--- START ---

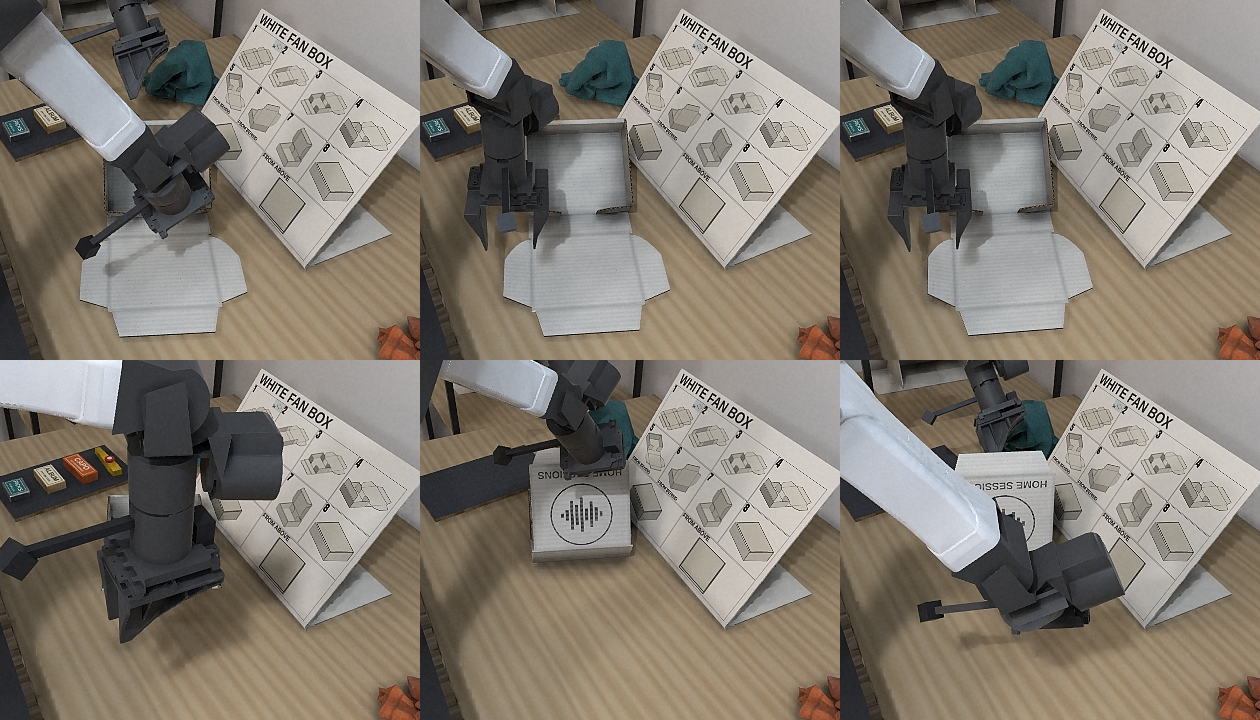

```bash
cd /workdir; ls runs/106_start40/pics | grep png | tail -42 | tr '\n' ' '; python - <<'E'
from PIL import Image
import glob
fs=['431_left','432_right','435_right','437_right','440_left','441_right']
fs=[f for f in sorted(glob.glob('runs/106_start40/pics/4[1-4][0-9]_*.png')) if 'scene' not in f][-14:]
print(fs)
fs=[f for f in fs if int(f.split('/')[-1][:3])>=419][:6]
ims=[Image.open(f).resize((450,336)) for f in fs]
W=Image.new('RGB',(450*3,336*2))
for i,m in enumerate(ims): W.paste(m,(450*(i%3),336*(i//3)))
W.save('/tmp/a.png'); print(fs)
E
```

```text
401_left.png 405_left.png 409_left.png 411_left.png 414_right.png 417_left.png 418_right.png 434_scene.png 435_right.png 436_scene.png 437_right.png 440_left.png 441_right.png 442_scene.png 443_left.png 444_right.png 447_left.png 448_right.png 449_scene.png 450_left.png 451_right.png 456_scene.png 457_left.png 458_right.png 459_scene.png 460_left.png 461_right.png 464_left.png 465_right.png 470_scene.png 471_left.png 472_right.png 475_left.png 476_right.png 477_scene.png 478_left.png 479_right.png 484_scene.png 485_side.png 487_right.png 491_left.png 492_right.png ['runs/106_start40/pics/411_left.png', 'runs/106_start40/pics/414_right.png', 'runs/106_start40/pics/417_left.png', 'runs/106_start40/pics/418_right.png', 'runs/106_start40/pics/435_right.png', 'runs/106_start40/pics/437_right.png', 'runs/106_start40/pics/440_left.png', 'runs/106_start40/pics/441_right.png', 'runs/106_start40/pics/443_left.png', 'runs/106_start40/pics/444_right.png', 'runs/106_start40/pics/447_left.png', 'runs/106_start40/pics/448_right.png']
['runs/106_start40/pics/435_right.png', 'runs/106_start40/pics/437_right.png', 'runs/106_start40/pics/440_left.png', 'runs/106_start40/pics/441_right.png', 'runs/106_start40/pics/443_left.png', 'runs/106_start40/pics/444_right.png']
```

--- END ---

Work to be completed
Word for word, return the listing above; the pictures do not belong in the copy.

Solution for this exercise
```bash
cd /workdir; ls runs/106_start40/pics | grep png | tail -42 | tr '\n' ' '; python - <<'E'
from PIL import Image
import glob
fs=['431_left','432_right','435_right','437_right','440_left','441_right']
fs=[f for f in sorted(glob.glob('runs/106_start40/pics/4[1-4][0-9]_*.png')) if 'scene' not in f][-14:]
print(fs)
fs=[f for f in fs if int(f.split('/')[-1][:3])>=419][:6]
ims=[Image.open(f).resize((450,336)) for f in fs]
W=Image.new('RGB',(450*3,336*2))
for i,m in enumerate(ims): W.paste(m,(450*(i%3),336*(i//3)))
W.save('/tmp/a.png'); print(fs)
E
```

```text
401_left.png 405_left.png 409_left.png 411_left.png 414_right.png 417_left.png 418_right.png 434_scene.png 435_right.png 436_scene.png 437_right.png 440_left.png 441_right.png 442_scene.png 443_left.png 444_right.png 447_left.png 448_right.png 449_scene.png 450_left.png 451_right.png 456_scene.png 457_left.png 458_right.png 459_scene.png 460_left.png 461_right.png 464_left.png 465_right.png 470_scene.png 471_left.png 472_right.png 475_left.png 476_right.png 477_scene.png 478_left.png 479_right.png 484_scene.png 485_side.png 487_right.png 491_left.png 492_right.png ['runs/106_start40/pics/411_left.png', 'runs/106_start40/pics/414_right.png', 'runs/106_start40/pics/417_left.png', 'runs/106_start40/pics/418_right.png', 'runs/106_start40/pics/435_right.png', 'runs/106_start40/pics/437_right.png', 'runs/106_start40/pics/440_left.png', 'runs/106_start40/pics/441_right.png', 'runs/106_start40/pics/443_left.png', 'runs/106_start40/pics/444_right.png', 'runs/106_start40/pics/447_left.png', 'runs/106_start40/pics/448_right.png']
['runs/106_start40/pics/435_right.png', 'runs/106_start40/pics/437_right.png', 'runs/106_start40/pics/440_left.png', 'runs/106_start40/pics/441_right.png', 'runs/106_start40/pics/443_left.png', 'runs/106_start40/pics/444_right.png']
```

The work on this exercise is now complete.